They write 50 000 words each, of course. Secret Past and More Nuns is the third book in the St Sabina series. It's not finished by a long shot, but there's a good 50 000 fevered words that would otherwise not be there. I've enjoyed this experience immensely and I look forward to 5 days 50k becoming a family tradition. Oh man, how having a kid changes the centre of the universe. But it's never just one thing because my mouth likes to write cheques my body can't cash. So 2018 passed in a blur of my PhD, having a kid, and starting a clinic. I thought I could put writing on the back-burner until I finished the PhD, but it keeps creeping back in my life, and I still love it. Sending husband and child to the grandmother for feeding up during the pandemic has allowed me to work crazy hours and regain some of the energy I didn't realise I'd been bleeding away these last 2 years.

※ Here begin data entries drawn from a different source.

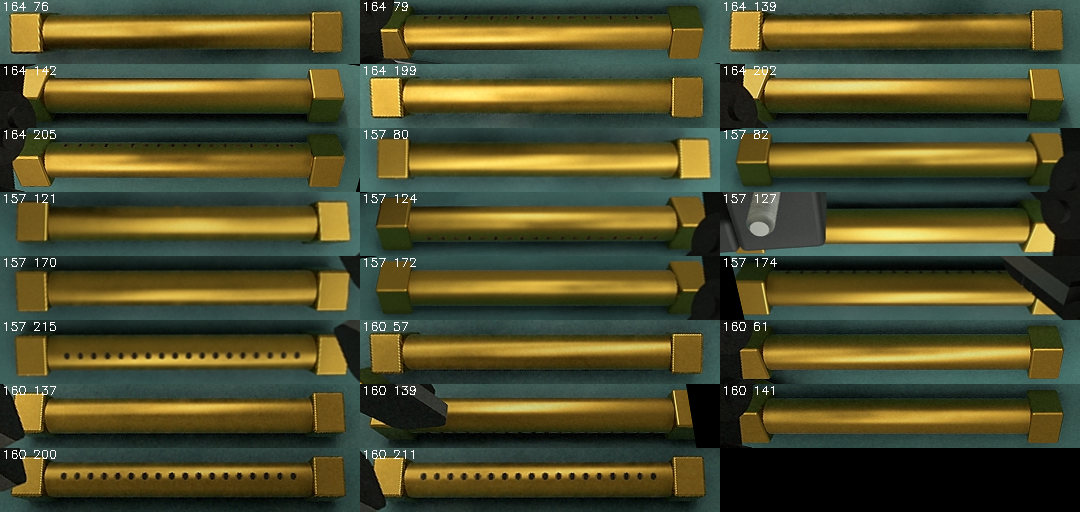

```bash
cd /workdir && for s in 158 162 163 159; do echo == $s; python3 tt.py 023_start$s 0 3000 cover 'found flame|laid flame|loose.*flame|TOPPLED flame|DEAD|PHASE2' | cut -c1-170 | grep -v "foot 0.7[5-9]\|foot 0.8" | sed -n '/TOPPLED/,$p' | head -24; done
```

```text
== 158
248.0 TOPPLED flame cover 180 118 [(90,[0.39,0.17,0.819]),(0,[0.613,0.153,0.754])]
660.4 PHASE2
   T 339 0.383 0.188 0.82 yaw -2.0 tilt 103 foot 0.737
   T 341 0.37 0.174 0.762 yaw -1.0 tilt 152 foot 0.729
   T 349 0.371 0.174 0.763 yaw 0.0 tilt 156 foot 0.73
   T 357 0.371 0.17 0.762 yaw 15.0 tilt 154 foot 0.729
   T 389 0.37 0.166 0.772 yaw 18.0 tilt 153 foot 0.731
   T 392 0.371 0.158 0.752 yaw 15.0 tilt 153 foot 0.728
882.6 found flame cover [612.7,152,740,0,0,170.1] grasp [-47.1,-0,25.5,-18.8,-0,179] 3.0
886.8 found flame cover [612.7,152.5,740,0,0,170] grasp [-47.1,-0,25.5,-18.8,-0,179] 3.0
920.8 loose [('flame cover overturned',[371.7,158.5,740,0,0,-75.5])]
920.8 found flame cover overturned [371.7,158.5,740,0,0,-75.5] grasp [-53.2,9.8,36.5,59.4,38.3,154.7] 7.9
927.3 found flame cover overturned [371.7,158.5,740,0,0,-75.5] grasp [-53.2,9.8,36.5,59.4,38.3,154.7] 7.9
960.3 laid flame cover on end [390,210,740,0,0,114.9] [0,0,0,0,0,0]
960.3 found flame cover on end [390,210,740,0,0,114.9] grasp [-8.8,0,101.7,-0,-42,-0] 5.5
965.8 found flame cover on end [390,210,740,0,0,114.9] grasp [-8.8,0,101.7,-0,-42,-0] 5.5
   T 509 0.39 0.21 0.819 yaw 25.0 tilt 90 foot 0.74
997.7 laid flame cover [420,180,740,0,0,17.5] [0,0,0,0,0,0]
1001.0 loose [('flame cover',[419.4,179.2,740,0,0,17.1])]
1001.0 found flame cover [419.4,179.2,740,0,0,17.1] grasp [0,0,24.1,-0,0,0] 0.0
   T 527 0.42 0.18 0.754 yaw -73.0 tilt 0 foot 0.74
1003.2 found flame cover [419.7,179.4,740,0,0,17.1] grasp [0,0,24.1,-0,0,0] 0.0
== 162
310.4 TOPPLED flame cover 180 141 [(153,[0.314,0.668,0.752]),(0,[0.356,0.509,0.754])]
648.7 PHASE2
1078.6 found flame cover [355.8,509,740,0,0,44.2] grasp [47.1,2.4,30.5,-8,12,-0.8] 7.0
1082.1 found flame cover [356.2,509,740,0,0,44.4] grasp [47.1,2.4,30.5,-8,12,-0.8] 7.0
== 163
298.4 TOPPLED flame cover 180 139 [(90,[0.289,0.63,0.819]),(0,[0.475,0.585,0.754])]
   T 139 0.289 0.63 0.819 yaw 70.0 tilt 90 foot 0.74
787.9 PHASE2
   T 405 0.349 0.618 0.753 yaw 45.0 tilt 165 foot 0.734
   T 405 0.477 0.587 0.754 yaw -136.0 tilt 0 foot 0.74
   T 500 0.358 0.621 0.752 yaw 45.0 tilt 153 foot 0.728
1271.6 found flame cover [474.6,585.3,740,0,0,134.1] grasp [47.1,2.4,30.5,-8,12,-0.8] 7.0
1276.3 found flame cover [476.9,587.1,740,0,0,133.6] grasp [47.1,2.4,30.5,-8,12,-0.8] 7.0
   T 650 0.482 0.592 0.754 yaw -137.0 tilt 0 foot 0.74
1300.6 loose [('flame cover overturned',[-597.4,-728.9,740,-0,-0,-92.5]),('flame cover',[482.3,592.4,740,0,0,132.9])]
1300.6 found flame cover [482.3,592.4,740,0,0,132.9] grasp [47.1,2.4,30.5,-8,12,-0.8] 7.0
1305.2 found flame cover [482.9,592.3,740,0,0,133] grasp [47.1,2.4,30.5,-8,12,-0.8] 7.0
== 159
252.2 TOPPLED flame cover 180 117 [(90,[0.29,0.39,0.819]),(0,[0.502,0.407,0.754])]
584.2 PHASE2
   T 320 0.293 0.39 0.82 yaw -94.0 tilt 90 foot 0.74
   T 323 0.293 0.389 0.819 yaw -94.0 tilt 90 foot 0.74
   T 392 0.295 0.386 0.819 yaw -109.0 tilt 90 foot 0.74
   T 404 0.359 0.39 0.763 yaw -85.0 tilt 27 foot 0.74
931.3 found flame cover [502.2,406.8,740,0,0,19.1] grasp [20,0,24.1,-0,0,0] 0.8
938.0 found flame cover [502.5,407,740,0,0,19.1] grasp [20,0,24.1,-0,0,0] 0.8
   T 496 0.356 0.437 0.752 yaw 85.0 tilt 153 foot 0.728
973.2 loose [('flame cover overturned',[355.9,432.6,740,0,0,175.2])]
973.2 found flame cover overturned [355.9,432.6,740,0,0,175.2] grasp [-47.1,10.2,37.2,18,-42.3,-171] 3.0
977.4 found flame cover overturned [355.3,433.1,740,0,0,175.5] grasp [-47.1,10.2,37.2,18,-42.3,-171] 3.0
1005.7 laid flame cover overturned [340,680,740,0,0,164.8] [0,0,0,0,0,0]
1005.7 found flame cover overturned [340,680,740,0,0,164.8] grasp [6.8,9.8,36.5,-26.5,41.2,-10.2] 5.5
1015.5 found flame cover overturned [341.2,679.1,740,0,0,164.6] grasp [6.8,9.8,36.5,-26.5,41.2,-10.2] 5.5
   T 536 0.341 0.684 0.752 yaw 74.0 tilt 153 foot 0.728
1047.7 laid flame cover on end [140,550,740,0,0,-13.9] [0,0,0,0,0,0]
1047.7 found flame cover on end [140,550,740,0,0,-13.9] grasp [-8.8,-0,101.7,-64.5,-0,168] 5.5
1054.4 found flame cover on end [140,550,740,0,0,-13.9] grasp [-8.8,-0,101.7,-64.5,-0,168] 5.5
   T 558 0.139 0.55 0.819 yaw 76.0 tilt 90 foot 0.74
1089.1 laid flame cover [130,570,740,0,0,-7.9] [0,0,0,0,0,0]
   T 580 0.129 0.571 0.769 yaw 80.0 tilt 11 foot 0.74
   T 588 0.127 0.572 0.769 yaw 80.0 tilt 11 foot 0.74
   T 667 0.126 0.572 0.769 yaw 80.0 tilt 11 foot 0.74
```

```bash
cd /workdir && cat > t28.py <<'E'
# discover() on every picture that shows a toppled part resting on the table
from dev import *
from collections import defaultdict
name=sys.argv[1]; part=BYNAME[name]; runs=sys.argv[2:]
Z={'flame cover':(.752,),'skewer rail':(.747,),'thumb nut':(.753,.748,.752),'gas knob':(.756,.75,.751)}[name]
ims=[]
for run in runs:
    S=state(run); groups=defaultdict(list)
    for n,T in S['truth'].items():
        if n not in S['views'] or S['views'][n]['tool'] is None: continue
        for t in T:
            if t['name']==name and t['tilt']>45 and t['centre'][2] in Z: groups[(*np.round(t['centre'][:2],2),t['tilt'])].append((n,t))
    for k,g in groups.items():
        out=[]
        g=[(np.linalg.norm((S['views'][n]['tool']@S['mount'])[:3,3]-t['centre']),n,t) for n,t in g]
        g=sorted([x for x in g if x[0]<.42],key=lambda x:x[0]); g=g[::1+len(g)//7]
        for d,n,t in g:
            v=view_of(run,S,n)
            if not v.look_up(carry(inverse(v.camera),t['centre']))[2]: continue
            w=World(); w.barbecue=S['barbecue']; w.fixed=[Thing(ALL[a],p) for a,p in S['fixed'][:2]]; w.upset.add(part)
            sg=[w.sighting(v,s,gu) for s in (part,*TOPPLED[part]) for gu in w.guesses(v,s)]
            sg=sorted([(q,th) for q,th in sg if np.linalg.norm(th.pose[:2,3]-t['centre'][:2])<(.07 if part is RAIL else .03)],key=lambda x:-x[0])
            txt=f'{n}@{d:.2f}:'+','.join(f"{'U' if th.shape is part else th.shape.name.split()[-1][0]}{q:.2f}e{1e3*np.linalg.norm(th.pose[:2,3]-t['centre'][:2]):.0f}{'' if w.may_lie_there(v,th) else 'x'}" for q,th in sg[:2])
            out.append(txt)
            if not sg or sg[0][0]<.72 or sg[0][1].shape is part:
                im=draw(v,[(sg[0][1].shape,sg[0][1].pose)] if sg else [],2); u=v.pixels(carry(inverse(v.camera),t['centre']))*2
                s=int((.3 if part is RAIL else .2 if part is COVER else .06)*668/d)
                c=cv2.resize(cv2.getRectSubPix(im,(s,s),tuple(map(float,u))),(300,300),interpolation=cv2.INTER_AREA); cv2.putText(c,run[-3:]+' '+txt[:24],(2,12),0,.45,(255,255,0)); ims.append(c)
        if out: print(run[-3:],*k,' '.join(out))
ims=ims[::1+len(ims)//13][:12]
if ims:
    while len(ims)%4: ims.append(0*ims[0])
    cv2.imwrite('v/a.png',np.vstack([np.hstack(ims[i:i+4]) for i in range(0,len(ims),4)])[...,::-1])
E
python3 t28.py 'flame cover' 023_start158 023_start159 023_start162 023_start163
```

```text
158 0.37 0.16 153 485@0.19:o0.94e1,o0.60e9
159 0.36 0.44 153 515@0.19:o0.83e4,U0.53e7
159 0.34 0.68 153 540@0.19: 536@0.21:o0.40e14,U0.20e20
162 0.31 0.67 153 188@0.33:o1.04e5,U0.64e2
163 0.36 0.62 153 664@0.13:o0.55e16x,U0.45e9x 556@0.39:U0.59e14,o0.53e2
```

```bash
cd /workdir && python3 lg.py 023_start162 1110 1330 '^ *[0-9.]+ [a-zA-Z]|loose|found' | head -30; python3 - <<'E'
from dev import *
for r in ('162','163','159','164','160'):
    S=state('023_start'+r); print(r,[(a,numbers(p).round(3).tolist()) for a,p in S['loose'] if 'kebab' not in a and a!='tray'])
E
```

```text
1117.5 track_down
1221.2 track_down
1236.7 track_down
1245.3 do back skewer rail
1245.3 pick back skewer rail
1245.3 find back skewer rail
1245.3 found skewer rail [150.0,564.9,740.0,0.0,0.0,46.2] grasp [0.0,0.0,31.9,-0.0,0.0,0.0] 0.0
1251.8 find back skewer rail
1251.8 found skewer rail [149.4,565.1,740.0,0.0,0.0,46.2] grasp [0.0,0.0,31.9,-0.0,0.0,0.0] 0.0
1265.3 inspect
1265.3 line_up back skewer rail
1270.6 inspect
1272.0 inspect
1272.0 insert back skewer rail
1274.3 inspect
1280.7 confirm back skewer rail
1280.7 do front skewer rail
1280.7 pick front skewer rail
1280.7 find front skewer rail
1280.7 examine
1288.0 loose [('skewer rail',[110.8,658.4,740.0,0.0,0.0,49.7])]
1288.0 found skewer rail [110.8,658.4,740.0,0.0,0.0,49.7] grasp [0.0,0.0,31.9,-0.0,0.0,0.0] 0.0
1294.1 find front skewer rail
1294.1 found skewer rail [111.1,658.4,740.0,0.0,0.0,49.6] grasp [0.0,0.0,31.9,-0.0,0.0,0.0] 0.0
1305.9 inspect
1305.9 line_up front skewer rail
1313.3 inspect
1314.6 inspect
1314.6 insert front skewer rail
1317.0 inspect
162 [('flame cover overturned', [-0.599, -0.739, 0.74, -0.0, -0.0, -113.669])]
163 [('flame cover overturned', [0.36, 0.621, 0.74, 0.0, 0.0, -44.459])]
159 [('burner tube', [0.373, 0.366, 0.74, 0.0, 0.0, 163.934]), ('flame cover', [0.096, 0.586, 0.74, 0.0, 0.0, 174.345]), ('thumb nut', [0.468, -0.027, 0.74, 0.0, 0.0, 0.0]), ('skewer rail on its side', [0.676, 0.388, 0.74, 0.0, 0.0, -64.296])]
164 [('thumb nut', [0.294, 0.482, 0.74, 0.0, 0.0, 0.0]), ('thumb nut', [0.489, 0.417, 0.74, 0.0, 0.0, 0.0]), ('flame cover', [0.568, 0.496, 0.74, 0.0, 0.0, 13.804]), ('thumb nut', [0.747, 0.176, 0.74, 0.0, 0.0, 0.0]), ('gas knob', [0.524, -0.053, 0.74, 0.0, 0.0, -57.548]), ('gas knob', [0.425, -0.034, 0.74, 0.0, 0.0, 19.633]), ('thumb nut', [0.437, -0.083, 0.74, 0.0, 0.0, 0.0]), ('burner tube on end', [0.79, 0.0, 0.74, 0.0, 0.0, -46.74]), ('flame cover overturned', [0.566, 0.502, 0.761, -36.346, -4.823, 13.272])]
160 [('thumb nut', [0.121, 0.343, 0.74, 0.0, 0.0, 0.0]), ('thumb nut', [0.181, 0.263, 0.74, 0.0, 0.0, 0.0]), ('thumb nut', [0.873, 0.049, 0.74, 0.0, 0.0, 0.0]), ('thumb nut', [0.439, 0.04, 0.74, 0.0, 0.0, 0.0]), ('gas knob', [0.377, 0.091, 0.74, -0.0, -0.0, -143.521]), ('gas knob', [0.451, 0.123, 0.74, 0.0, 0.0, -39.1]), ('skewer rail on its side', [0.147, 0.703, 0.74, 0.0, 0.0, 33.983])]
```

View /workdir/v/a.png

I sat down two weeks ago with a bit of a plan to finish editing the St Sabina story I wrote for nano many moons ago. I did make some progress with line edits before procrastinating on the unfinished Book 2. This morning, I finished Book 2! Productive procrastination. Productination? I have my broke back to thank for this down time. If I wasn't confined to bed for most of the past 4 days, I wouldn't have vomited out the last 5-6k words Book 2 needed. To be honest, I'm thinking of f-ing off the PhD to write more. Not sure if I have the guts though. I have resurfaced briefly to write about a pair of workshops I attended today by Kathleen Jennings. Kathleen is a talented, Brisbane based artist whose works grace the pages and covers of numerous books. If you did nothing else but visit her website, that would be enough to realise how incredible it is that she would travel up to the small heritage town of Maryborough. Maryborough, the town known amongst certain circles as having the most pubs per capita in all of Australia.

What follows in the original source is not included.